My big takeaway from this duo? Solomon Wilcots needs to look into some Gingko Biloba, or maybe pay attention to the actual game at hand instead of fiddling with fantasy lineups, because he was clearly confused all game with his constant contradictions and slip ups.

Let’s start early in the game, down 7-0. Kendrick Lewis gets flagged for DPI on a very ticky-tacky call. Typically you’d expect the on-air, unbiased guys to give you something along the lines of ‘could’ve gone either way’ on this particular play but Wilcots? Not so much. Instead this is what we get:

SW: “Look at the left hand of Lewis. See there? He sort of hooked Crabtree around waist. That caused him to stumble more than anything else.”

Look at the left hand of Lewis. See there? He sort of hooked Crabtree around waist

Solomon… we need to have a talk. I know you’re a former player. I know you understand the game. But this? This is not even close to a hook. Lewis had a lose grip around Crabtree’s waist, much like a 13 year old boy at a middle school dance, which is not going to cause him to fall.

There’s an easy way to call this one- did Crabtree fall forward, or did he spin down?

I’ll give you a hint Solomon: he didn’t spin!

Heck, even Wilcots himself said something similar in the 4th quarter when Crockett Gillmore was held. A flag was thrown for a hold on Larry Asante and Solomon had this to say:

SW: “Look at the right hand of Asante, he wraps him and then he turns him. And that’s what the officials are looking for. If he has the hand there as sort of a positioning maneuver, and doesn’t turn the receiver you’re gonna get away with the touch.”

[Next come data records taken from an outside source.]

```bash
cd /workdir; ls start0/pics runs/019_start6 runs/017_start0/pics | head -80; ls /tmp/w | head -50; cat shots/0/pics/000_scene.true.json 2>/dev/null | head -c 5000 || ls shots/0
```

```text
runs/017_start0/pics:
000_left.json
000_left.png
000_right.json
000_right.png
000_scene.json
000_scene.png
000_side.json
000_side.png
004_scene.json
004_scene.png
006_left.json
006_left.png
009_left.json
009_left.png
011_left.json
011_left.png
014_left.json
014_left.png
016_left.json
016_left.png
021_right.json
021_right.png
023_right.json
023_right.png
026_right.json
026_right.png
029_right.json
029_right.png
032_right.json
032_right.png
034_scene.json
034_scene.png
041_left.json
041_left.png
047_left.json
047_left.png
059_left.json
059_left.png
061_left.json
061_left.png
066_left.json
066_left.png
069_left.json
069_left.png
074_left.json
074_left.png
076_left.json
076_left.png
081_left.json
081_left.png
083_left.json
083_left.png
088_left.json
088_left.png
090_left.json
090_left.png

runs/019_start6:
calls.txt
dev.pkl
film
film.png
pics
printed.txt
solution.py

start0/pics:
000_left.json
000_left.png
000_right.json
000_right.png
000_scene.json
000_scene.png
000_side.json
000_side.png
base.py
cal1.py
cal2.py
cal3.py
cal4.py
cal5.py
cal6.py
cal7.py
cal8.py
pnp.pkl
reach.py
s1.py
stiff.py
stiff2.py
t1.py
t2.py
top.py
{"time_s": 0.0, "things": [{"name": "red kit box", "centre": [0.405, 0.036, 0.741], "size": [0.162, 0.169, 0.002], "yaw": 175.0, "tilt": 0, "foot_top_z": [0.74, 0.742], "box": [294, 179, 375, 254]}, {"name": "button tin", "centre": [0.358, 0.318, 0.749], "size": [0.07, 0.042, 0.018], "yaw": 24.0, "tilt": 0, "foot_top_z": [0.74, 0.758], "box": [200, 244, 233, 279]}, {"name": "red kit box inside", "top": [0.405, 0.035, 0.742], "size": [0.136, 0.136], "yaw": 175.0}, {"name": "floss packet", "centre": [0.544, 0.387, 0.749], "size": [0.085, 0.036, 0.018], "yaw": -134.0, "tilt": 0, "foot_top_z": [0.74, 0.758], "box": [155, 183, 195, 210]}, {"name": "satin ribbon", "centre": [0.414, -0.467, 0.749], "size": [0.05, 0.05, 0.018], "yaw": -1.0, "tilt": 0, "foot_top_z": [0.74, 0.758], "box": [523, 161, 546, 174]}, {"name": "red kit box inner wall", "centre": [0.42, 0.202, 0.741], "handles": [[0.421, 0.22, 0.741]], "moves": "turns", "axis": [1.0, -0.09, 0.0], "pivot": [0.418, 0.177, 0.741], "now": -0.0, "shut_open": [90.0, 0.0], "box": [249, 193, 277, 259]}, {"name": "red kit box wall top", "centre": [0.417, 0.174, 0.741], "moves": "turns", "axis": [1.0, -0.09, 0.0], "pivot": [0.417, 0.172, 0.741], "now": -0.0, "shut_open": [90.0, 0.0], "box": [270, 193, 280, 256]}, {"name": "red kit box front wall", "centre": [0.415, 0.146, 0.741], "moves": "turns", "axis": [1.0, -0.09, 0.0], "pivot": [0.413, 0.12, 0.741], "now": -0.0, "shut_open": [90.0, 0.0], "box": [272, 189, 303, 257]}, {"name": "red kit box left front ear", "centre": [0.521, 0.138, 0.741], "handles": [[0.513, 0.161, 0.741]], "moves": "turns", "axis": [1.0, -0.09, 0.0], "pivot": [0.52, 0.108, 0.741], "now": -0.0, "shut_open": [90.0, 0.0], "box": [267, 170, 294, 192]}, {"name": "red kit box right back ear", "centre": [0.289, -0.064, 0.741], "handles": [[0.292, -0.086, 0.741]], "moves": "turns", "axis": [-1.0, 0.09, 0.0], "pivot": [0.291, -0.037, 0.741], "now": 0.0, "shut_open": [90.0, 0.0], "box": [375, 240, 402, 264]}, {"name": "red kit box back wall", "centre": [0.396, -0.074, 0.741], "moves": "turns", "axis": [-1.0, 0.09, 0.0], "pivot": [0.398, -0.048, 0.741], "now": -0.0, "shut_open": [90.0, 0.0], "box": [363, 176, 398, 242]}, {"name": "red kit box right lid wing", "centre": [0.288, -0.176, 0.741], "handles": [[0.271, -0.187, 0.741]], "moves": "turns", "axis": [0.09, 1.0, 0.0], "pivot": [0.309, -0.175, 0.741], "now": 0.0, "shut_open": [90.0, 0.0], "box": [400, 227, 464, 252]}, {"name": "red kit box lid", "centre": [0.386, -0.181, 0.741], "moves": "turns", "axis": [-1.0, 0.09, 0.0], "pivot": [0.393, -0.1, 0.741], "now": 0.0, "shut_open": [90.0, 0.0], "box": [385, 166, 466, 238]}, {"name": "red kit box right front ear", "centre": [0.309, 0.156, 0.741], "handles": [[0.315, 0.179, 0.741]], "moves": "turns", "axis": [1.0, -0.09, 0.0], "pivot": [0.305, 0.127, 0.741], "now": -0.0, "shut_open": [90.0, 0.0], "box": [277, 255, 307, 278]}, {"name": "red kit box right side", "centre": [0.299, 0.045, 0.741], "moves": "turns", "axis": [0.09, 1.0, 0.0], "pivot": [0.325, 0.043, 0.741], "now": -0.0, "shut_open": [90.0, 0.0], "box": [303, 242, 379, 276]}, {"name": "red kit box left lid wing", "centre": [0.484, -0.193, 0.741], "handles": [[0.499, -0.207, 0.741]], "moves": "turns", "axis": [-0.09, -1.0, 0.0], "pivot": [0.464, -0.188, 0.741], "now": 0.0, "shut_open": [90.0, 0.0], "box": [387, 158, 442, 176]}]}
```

But… Kendrick Lewis didn’t spin or wrap Crabtree in the 1st, so why is that a legit call to you, but this time you say unless you twist the receiver, you get away with it?

But it’s okay Solomon. Go on and defend the officials (who were a questionable crew to begin with) and let’s not make mention of your background playing with the Steelers and Bengals and that potential for bias there…

Let try another one. This time we’ll go with a questionable non-call, only this time Solomon doesn’t want to discuss it.

Scenario: Ravens have a 3rd and goal, down 10-0 and Flacco lobs one to Kamar Aiken, incomplete.

Solomon, your thoughts please?

SW: “As you can see… Cary is, I think in good position there against the Ravens.”

The irony of that? Here’s the graphic shown just as Wilcots makes his statement of praise for the Raiders cornerback.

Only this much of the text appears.